At the end of another Hong Kong Art Fair – now rebranded as Art Basel in Hong Kong – one image stays in my mind. On an elevated platform stands Lars Nittve, executive director of the much-heralded M+ Museum, due to open in 2017. He is wearing a brown suit and giving a speech, in front of a gigantic brown inflatable pile of poo by American artist, Paul McCarthy. Was it coincidence, or did Lars carefully choose the suit for the occasion?
Behind the giant-sized poo towers the Ritz Carlton Hotel, whose management probably has its own views about this piece of impromptu public sculpture. When something like this dominates the view to and from your front door, it must feel uncomfortably like a comment.
The poo and other blow-up sculptures, such as Cao Fei’s suckling pig, and a bouncy Stonehenge by Jeremy Deller, are part of a temporary show called Inflation, which occupies the site where the new museum will be built. The positive spin is that this project has had an amazing impact on Hong Kong’s citizenry, affording them the revelation that shit can be art. It is only a small step to realise this also works in reverse.
At the very least it is an antidote to Florentijn Hofman’s Rubber Duck, currently bobbing up and down in Hong Kong Harbour, like it bobbed in Sydney Harbour at the start of this year. The apotheosis of cuteness, it is once again proving wildly popular, which is a reminder of the true nature of the public’s taste in art. It drew even more attention a fortnight ago when it deflated, turning into something that resembled a floating omelette.
The title, Inflation, makes one think of the inflated prices of contemporary art works sold this week at the fair. Yet it also has resonance for the West Kowloon project itself, which is feeling the squeeze due to a hundred percent rise in construction costs over the past few years.
The original budget of HK $21.6 billion, which seemed wildly generous, has now ballooned to HK $47 billion, meaning that CEO, Michael Lynch, and his colleagues, have got to add fund-raising to their list of responsibilities. Perhaps only someone as tough-minded as Lynch could be relied on to pull this off. He will still be obliged to make lots of compromises with the site, and is unlikely to repeat the international architectural contest that has seen six of the world’s top firms (3 European, 3 Asian) submit designs for the M+ Museum. By all accounts the winner has been chosen and will soon be announced.
I’m a little hesitant about giving endorsements on this site, but after spending much of the week at the Mandarin Oriental Hotel, I feel obliged to say thanks. In most hotels there is a trade-off between what you want and what you need, but the Mandarin seems to have anticipated every desire. It’s also amazing that night after night they shower you with gifts and extras – spray for the feet, spray for the face, anti-jet lag treatment, and so on. Because of the art fair they decided I needed a huge book on art in Hong Kong, and a strange, coloured chocolate sculpture made in the form of a paint pot, brushes and palette. I could make a case for the book, but the chocolate concoction was a bridge too far.

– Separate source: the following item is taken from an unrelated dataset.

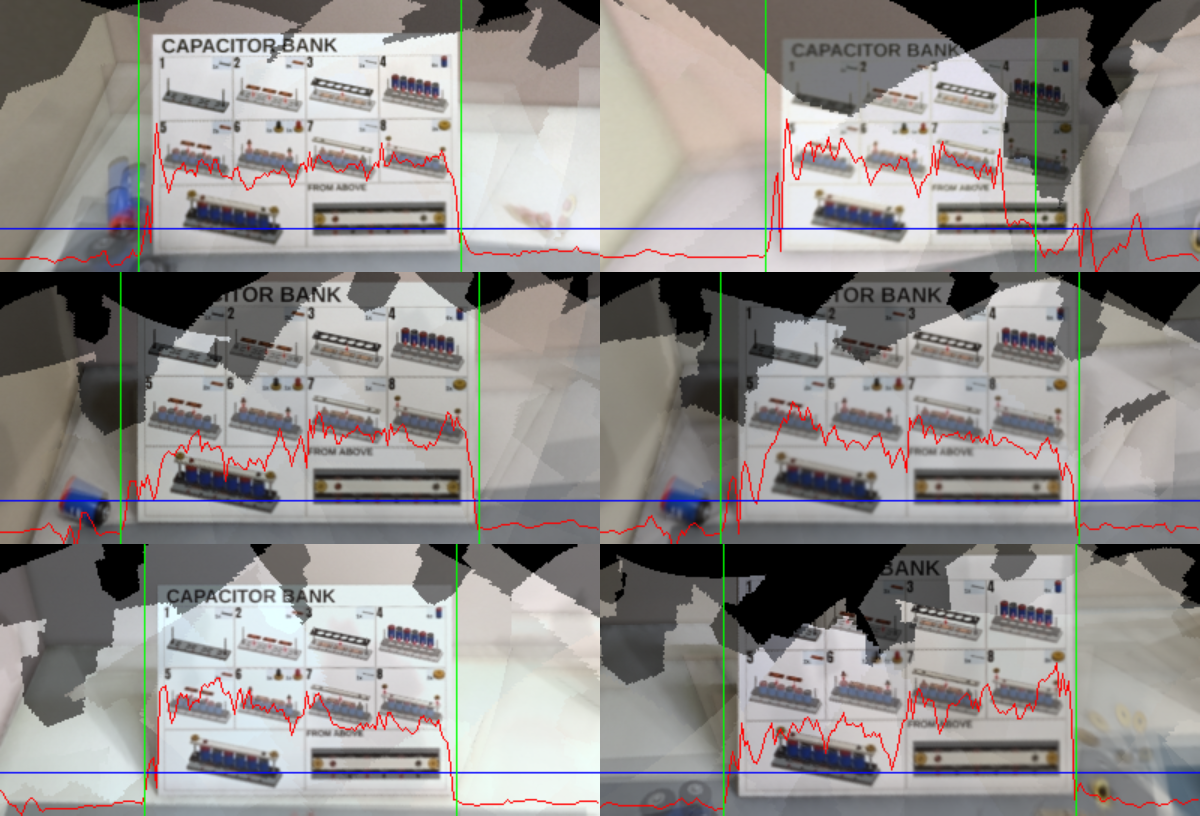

I better stop before this begins to sound like a Susan Kurosawa column, but work lands me in a lot of different hotels and the Mandarin Oriental, Hong Kong, remains my all-time favourite. Although I’ll usually settle for anything that puts a roof over my head, this place always captures my imagination.
At the end of the week came the big announcement that UBS has committed to a global partnership with Art Basel for the fairs in Basel, Miami and Hong Kong. This begs the question: “What happened to Deutsche Bank, who were major partners for the 2013 Hong Kong show?” It also suggests that happy days are here again for the Swiss banks. UBS was hit hard by the GFC and had to scale down its burgeoning art activities. Now it seems to be scaling back up again.

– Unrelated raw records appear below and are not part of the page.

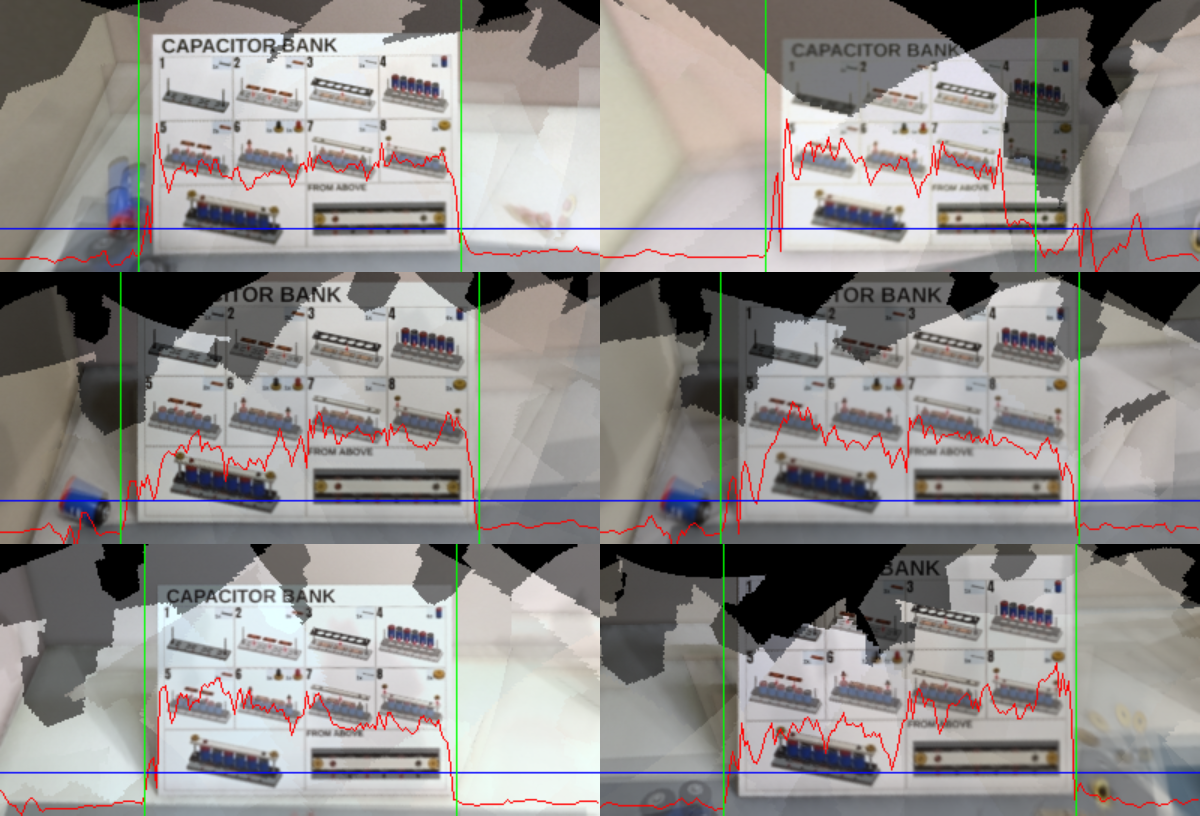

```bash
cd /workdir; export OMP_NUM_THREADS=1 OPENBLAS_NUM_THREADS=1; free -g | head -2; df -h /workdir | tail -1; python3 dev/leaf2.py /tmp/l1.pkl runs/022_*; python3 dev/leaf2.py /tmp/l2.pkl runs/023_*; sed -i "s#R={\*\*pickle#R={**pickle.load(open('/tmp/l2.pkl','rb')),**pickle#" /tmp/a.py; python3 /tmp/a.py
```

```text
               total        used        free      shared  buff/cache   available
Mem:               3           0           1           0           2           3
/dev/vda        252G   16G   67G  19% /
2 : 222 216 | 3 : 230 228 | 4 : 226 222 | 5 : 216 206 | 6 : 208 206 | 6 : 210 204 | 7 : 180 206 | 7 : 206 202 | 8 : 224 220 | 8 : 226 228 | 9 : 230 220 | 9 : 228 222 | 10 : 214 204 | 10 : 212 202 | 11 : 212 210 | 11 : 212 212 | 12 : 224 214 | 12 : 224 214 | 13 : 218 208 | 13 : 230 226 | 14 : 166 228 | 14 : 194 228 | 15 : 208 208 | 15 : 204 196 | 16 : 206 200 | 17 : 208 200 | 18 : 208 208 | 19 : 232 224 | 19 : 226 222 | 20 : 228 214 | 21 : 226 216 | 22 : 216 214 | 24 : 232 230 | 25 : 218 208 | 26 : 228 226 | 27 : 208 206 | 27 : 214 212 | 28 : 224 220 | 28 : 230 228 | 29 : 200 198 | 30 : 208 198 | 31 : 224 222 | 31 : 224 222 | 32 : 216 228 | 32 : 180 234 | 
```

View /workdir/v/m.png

How typical that the first thing UBS does when it feels like flexing its corporate muscle, is to start sponsoring major art events. This is also true for Deutsche Bank, and a range of other big financial institutions. It would be marvellous if the habit caught on in Australia, where the big four banks make rather tokenistic contributions to the visual arts. Little by little one sees the NAB, Commonwealth and ANZ logos appearing on signs and brochures, (Westpac seems more resistant to art than its peers), but it remains small scale considering the profits these banks accrue every year – largely due to fees, charges and inflated interest rates on credit cards.
As Art Basel in Hong Kong demonstrates it is possible to use art events to reach a very wide audience – an audience that may have previously had no special interest in art. It is also a fact that contemporary art is associated with a particular sort of upwardly mobile lifestyle, and such people are exactly the sort of clients coveted by the banks. Ten years ago Hong Kong had less interest in art than almost any metropolis that could rightfully call itself a world city. Now it is home to some of the leading dealers in the world, it has the third biggest art fair, and is undertaking the world’s largest arts development project.

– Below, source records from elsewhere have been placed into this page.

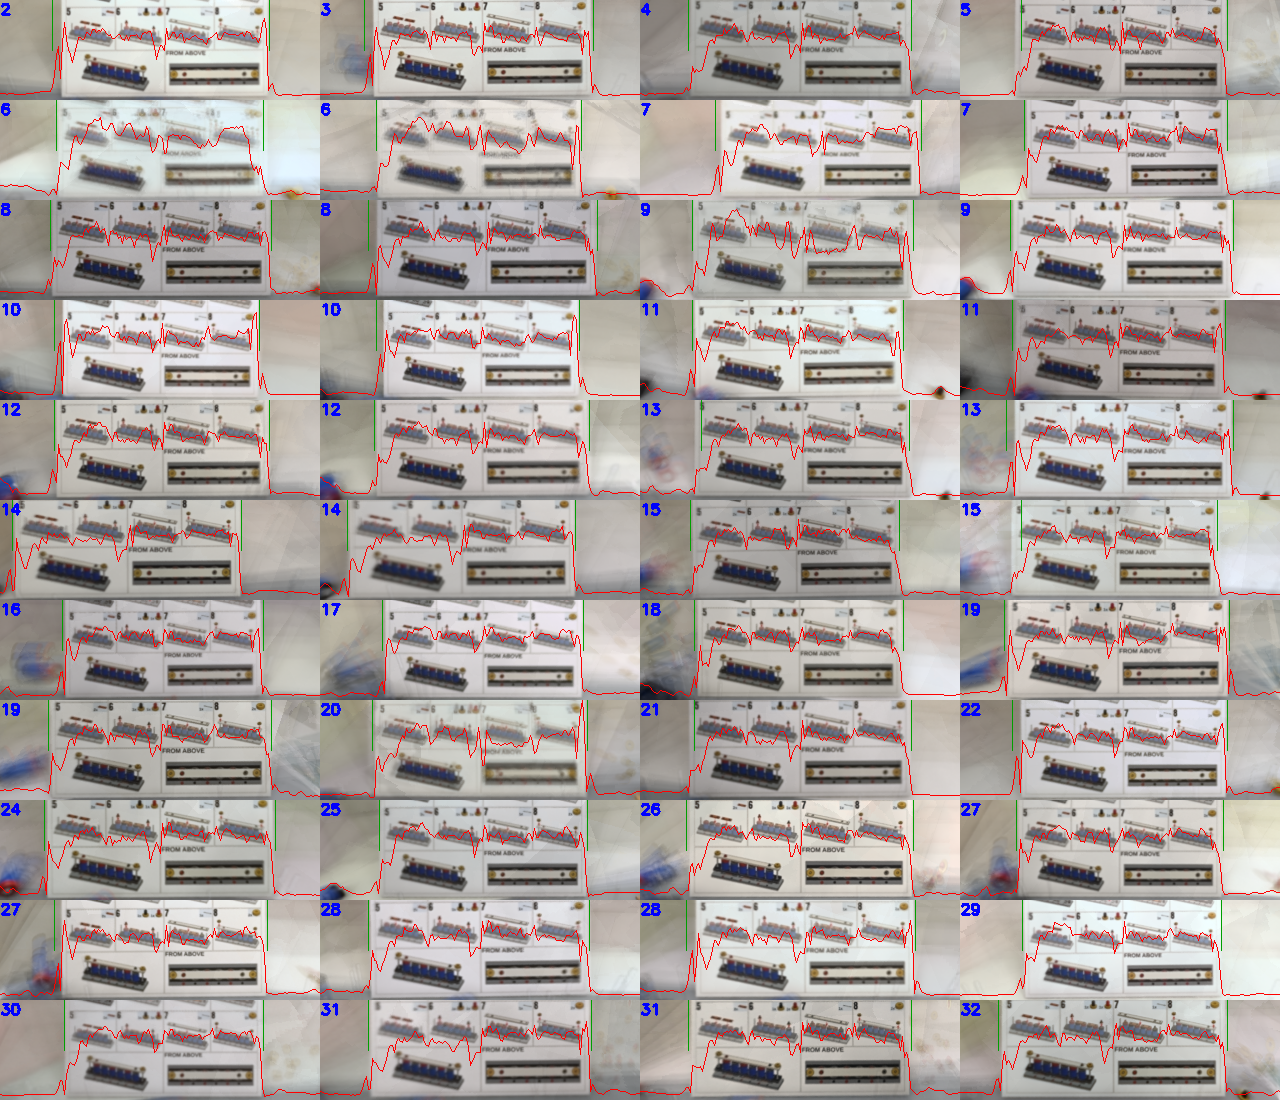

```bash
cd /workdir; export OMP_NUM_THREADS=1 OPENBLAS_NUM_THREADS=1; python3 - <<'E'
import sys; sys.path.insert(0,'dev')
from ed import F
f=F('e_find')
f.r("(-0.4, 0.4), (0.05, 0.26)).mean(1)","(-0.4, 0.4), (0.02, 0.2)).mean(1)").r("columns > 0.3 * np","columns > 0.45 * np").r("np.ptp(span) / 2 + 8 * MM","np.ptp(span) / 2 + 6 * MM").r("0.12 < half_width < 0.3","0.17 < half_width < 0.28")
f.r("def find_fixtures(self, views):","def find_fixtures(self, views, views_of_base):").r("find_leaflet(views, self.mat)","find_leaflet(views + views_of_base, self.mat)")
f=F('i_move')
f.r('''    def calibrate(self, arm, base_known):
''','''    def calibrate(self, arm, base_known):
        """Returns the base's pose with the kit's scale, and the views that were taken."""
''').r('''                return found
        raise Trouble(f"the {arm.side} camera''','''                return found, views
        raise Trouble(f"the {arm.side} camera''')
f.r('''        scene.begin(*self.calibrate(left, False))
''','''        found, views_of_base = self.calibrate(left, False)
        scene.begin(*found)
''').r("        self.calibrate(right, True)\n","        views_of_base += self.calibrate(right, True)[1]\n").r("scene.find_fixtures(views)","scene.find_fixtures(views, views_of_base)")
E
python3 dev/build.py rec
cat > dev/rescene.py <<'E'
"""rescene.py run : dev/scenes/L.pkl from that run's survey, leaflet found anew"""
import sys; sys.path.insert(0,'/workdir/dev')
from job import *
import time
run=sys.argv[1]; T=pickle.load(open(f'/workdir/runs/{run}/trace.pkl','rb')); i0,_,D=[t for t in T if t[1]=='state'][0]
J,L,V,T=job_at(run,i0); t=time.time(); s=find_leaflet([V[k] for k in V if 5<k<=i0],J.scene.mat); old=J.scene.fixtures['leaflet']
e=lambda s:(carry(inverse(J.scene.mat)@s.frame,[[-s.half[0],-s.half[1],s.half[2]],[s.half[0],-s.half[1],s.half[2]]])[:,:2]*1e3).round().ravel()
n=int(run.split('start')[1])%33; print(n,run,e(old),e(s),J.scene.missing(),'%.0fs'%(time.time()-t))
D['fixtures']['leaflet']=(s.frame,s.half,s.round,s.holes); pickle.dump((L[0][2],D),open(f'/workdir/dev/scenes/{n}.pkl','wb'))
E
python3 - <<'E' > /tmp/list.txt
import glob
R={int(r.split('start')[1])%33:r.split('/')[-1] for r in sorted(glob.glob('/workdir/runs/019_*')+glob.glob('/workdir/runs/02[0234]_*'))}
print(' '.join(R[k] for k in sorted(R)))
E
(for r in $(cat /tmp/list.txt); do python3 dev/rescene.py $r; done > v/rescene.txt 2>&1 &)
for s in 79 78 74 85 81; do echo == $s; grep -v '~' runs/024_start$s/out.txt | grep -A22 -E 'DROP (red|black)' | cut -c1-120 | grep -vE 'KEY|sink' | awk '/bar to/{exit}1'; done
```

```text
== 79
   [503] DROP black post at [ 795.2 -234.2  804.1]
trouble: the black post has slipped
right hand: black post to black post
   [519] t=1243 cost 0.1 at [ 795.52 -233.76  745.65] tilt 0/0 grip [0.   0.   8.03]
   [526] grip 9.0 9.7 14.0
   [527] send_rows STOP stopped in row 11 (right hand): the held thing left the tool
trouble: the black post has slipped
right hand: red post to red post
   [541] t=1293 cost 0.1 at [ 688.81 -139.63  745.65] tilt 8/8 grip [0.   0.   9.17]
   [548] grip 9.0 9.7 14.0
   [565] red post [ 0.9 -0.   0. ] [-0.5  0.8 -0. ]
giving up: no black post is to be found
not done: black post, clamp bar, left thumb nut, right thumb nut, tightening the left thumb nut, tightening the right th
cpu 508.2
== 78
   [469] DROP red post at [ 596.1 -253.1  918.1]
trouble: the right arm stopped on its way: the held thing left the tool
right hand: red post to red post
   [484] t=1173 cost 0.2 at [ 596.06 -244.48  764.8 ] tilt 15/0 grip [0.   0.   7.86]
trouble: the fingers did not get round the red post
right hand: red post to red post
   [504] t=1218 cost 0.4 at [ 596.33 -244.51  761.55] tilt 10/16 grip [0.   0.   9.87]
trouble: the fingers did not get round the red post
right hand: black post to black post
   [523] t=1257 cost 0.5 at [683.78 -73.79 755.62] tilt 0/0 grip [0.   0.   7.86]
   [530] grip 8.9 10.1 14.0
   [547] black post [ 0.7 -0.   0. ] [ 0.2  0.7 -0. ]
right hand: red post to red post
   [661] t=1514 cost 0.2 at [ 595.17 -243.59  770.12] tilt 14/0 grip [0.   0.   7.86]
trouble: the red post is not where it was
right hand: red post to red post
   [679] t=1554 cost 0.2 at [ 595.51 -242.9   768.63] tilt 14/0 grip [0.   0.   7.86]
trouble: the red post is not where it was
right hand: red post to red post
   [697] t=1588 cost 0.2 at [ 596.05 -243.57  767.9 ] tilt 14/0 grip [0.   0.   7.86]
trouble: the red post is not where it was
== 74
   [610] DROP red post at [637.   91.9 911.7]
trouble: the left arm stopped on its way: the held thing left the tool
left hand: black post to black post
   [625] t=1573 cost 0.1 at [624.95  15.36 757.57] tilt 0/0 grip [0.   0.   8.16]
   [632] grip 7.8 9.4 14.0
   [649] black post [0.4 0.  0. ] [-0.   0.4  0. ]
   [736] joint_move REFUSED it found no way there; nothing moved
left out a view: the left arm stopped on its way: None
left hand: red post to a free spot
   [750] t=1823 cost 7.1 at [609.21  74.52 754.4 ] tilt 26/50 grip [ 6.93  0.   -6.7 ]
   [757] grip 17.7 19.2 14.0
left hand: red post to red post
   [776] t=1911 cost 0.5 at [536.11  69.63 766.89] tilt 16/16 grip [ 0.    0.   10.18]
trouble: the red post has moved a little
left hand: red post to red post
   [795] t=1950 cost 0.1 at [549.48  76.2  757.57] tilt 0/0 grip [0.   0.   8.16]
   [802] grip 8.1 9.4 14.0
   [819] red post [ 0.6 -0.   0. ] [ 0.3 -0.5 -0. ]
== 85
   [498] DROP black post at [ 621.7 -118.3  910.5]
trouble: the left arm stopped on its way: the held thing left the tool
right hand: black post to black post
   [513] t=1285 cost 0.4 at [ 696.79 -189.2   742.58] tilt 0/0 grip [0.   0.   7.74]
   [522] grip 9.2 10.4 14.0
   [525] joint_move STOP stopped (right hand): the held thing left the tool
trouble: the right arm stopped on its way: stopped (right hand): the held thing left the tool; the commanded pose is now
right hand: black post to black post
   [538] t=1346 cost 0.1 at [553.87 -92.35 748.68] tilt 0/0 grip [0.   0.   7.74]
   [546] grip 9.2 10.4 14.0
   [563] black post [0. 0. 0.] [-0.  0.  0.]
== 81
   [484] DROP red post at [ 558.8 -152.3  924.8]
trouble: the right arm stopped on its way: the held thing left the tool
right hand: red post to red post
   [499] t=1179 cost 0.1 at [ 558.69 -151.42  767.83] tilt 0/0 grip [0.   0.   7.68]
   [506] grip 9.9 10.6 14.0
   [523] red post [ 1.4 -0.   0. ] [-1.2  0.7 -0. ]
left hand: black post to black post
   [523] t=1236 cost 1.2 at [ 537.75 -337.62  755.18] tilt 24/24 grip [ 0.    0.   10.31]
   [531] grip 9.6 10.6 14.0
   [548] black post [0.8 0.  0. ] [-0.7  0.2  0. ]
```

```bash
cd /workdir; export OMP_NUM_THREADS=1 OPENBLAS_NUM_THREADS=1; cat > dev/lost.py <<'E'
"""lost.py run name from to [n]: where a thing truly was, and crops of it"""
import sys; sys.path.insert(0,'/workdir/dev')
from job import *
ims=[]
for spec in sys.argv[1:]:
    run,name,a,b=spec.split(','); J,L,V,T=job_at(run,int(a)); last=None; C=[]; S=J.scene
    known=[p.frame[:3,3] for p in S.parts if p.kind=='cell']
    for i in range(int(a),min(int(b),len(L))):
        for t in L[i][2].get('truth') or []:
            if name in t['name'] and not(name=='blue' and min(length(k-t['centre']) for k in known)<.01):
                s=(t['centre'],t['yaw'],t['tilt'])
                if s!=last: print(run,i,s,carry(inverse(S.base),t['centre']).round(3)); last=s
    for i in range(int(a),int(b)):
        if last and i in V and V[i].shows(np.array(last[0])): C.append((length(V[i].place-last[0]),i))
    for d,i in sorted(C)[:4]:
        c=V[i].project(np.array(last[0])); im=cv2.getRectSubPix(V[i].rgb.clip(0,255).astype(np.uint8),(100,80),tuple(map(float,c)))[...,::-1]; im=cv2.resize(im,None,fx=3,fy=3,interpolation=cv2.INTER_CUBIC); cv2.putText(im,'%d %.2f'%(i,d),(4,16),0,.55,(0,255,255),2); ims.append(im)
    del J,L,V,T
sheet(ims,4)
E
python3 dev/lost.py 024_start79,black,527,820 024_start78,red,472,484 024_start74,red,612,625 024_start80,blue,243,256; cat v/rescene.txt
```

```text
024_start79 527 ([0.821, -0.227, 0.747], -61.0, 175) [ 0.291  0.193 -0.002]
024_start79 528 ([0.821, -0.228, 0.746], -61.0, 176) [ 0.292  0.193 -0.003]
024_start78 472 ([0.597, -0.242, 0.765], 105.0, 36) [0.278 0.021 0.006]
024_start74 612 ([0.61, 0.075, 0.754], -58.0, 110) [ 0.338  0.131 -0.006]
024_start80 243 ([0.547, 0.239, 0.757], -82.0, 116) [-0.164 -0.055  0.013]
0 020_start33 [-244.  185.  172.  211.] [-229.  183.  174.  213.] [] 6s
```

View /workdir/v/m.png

Could it ever happen in Sydney? It would require a complete revolution in the way corporate and government entities think about the visual arts. It would also help if we could shift the country a little closer to China. If we can’t do it geographically, we might think how to do it in cultural terms. It would be a shame if the much-vaunted resources boom came and went without conferring any lasting benefits on the arts. When all the iron ore is gone people will still be visiting art museums.